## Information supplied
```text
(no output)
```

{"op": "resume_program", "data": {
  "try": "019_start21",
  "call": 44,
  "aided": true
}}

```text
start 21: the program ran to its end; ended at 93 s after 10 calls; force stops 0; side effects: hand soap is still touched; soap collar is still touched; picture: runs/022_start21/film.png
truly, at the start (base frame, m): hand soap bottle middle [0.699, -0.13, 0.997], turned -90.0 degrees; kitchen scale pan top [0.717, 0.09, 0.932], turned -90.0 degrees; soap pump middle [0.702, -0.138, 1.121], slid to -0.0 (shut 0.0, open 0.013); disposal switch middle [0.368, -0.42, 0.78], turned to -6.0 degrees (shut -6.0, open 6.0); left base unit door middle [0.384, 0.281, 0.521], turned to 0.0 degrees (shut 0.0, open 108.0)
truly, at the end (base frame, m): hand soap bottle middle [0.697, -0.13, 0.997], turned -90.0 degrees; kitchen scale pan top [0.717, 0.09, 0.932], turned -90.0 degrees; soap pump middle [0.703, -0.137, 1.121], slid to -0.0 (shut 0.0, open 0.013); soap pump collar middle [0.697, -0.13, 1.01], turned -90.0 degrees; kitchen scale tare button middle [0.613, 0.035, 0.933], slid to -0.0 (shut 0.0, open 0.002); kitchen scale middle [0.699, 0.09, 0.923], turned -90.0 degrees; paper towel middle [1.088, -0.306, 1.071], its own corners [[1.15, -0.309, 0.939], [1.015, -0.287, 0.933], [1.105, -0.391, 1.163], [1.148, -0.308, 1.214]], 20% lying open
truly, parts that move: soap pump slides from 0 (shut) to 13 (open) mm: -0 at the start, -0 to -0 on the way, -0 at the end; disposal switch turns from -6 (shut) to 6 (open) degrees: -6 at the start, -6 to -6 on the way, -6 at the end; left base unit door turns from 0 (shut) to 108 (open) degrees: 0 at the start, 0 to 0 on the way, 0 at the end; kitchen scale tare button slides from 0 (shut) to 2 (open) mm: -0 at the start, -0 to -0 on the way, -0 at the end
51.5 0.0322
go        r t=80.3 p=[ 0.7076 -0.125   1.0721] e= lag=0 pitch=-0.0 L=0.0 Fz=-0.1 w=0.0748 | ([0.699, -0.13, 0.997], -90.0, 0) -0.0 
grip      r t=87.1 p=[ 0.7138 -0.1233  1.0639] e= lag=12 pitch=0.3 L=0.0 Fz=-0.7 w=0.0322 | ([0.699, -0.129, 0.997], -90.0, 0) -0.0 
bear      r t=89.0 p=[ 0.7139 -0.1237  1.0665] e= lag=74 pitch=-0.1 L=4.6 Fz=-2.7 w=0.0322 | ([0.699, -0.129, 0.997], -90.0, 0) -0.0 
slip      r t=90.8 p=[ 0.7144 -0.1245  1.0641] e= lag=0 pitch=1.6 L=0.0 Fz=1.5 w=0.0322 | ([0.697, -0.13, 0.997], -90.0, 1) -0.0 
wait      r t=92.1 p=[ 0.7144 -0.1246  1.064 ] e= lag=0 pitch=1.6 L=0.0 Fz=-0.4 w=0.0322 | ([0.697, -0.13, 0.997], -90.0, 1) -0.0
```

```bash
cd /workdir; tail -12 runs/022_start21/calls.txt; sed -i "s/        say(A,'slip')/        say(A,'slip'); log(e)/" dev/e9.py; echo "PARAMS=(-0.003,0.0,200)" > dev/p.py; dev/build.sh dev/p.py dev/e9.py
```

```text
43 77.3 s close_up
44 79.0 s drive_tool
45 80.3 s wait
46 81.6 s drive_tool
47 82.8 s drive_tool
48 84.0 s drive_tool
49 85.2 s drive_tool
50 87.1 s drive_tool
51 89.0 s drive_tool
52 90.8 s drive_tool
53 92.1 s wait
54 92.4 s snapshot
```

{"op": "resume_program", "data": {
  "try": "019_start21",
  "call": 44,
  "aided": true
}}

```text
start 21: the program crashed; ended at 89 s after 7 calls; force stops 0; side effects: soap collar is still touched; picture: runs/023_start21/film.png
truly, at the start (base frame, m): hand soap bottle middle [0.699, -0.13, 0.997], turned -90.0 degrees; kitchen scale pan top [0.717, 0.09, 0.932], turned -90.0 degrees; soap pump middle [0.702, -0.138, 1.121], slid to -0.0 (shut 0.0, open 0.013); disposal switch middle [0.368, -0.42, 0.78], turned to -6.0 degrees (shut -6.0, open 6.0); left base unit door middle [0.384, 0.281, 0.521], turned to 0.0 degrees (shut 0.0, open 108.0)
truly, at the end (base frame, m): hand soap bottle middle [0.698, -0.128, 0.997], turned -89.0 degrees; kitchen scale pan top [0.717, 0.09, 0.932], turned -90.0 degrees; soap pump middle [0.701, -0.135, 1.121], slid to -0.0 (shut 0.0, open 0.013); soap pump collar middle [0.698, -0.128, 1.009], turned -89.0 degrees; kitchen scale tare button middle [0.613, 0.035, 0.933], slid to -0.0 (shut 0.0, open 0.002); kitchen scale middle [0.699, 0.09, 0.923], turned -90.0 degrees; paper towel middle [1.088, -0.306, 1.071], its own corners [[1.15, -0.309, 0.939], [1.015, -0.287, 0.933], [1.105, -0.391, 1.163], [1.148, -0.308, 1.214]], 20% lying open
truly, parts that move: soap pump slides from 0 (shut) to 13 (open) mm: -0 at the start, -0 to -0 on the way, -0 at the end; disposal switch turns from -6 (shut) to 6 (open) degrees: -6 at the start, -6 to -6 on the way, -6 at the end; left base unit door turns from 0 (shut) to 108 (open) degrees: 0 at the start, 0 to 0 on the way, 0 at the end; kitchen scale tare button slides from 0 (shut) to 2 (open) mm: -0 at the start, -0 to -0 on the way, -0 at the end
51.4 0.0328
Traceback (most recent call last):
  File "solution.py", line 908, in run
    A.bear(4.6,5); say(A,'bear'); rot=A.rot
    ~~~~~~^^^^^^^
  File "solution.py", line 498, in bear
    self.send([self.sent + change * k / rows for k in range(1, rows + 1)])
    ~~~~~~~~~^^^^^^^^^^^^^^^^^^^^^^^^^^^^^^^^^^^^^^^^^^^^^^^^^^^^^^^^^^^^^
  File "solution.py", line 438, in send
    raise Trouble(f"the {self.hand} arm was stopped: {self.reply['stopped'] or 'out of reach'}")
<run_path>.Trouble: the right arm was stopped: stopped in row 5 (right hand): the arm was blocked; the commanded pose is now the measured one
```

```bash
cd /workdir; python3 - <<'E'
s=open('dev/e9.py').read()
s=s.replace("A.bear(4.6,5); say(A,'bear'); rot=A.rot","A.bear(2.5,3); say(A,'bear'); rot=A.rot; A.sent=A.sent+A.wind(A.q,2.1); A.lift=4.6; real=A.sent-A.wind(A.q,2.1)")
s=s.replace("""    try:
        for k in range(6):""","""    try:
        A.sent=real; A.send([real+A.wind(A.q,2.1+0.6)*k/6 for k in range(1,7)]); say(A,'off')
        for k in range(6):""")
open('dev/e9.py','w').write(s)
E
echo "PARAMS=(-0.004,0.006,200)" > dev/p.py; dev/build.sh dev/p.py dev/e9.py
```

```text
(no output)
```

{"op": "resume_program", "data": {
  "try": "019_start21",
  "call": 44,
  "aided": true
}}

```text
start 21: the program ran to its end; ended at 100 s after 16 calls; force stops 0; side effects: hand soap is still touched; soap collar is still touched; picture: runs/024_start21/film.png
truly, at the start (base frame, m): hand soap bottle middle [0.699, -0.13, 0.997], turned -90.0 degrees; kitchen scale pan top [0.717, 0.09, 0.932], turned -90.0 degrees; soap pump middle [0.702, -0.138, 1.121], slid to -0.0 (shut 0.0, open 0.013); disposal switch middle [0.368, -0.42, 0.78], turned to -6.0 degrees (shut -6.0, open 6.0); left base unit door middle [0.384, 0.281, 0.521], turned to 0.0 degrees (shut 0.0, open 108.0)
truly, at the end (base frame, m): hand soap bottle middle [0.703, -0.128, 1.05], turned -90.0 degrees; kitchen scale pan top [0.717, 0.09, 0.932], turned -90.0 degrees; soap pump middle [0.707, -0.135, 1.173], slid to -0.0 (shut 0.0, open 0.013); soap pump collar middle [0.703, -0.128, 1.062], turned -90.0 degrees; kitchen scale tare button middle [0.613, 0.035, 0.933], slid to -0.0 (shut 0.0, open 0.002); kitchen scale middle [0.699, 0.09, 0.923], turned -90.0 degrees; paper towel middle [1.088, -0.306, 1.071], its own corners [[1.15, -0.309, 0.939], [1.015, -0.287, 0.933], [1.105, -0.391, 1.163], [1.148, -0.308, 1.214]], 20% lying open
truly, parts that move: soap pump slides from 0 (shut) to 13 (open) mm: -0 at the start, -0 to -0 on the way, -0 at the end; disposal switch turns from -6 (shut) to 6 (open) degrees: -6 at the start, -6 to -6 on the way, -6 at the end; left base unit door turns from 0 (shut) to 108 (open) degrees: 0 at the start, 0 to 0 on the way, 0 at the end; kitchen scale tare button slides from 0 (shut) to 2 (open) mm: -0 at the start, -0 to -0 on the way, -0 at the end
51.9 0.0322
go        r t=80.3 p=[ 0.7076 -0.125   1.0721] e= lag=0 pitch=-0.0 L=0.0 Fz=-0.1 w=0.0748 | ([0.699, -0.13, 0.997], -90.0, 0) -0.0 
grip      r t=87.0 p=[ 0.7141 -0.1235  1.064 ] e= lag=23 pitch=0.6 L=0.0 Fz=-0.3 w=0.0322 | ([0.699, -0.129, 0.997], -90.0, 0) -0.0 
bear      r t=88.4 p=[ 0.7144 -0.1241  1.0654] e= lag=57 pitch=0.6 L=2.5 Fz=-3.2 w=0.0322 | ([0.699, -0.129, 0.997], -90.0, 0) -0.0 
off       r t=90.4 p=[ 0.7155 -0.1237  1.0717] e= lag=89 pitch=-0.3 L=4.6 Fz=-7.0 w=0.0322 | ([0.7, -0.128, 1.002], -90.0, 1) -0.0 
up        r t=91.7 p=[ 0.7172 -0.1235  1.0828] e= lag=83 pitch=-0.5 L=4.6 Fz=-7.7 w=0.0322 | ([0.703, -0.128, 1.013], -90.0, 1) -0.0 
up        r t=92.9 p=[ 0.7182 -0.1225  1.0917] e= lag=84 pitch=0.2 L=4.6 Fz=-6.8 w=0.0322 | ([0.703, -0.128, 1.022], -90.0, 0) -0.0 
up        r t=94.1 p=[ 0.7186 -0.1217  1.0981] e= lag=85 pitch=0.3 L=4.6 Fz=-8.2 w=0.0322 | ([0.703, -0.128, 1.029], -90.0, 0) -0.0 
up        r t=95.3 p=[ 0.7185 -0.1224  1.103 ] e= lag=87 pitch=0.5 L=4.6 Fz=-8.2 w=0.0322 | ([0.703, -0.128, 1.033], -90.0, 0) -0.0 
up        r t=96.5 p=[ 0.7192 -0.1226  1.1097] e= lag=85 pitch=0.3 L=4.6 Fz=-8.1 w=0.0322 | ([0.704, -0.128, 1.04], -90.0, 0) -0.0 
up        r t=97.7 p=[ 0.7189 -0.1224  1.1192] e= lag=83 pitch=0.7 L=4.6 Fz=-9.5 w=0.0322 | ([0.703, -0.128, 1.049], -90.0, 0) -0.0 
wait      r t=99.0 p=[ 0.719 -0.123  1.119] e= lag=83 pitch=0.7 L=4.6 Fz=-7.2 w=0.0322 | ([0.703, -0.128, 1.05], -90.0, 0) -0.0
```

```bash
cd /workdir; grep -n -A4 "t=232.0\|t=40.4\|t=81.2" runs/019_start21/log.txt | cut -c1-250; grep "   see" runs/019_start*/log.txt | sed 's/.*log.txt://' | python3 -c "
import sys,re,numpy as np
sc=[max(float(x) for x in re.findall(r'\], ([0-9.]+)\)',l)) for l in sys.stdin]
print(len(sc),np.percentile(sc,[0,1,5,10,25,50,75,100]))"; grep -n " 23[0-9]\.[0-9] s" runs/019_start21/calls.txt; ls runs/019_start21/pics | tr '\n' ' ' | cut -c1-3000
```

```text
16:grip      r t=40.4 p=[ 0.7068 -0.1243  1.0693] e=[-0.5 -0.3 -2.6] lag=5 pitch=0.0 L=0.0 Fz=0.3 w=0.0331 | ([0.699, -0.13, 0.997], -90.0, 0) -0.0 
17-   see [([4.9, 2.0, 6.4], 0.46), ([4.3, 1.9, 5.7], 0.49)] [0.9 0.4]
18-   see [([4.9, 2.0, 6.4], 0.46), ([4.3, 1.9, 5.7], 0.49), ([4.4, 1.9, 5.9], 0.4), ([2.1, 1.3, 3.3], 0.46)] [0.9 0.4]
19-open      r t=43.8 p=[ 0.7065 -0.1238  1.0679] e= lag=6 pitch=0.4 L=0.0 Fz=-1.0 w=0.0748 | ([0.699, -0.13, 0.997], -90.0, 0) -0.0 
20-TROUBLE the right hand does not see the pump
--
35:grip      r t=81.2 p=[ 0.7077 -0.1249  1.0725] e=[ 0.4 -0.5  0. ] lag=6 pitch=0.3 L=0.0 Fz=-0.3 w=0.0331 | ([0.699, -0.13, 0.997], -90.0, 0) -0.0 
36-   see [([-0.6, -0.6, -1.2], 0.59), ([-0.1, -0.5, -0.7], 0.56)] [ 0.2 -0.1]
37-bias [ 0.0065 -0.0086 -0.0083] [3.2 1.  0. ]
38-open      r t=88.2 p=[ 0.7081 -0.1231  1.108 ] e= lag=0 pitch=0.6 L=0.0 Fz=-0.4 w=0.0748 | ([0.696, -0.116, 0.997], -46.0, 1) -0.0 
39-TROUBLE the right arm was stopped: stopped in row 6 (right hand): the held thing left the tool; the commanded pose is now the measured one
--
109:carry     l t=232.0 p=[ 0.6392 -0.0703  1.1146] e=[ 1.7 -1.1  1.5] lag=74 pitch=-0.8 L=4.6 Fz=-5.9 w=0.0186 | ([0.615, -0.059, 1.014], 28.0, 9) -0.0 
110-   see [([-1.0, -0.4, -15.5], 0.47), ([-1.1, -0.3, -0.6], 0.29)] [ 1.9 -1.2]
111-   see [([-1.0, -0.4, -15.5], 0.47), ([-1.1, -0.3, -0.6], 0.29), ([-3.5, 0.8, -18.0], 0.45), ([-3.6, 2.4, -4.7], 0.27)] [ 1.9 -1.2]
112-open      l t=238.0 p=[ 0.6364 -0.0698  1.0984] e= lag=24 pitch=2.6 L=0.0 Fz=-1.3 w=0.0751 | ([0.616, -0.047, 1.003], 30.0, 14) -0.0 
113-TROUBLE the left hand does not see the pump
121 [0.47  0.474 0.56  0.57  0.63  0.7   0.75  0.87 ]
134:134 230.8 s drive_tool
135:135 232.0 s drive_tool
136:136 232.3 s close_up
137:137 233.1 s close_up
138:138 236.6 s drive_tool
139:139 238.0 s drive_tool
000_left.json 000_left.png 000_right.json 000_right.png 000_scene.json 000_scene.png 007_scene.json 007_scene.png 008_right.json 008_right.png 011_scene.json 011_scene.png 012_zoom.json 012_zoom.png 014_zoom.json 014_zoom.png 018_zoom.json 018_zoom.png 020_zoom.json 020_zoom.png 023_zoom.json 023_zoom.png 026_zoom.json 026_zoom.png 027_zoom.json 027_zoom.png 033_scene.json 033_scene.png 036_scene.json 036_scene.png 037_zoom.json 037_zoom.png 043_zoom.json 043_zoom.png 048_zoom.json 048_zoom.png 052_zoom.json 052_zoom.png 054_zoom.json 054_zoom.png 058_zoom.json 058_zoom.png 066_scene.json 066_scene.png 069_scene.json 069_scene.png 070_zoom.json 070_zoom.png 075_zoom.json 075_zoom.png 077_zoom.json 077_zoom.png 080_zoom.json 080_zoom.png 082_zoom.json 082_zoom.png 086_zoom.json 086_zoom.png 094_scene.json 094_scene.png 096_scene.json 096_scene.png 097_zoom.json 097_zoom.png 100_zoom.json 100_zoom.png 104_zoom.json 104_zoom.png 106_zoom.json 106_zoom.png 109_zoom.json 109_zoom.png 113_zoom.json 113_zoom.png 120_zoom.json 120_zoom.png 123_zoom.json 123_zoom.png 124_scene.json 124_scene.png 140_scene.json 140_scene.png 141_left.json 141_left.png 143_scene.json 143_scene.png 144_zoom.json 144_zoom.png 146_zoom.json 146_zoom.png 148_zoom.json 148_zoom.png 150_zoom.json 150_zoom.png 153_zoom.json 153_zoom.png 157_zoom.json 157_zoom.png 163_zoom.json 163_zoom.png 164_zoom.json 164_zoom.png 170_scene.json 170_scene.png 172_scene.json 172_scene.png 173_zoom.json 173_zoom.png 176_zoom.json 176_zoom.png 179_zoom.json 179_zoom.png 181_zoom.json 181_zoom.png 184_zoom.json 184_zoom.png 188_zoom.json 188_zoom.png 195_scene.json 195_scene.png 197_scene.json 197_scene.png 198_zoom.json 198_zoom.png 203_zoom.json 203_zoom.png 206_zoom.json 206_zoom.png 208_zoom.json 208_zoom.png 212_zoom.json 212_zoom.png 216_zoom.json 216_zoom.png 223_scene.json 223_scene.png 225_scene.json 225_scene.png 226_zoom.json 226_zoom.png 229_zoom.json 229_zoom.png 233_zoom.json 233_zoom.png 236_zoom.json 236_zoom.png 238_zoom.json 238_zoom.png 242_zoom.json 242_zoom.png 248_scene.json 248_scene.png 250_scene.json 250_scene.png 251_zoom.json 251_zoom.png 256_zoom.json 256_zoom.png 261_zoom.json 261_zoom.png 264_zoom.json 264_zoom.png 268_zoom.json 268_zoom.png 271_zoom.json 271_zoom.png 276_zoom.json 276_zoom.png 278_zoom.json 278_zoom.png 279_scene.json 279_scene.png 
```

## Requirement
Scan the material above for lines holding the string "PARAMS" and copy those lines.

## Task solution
cd /workdir; tail -12 runs/022_start21/calls.txt; sed -i "s/        say(A,'slip')/        say(A,'slip'); log(e)/" dev/e9.py; echo "PARAMS=(-0.003,0.0,200)" > dev/p.py; dev/build.sh dev/p.py dev/e9.py
echo "PARAMS=(-0.004,0.006,200)" > dev/p.py; dev/build.sh dev/p.py dev/e9.py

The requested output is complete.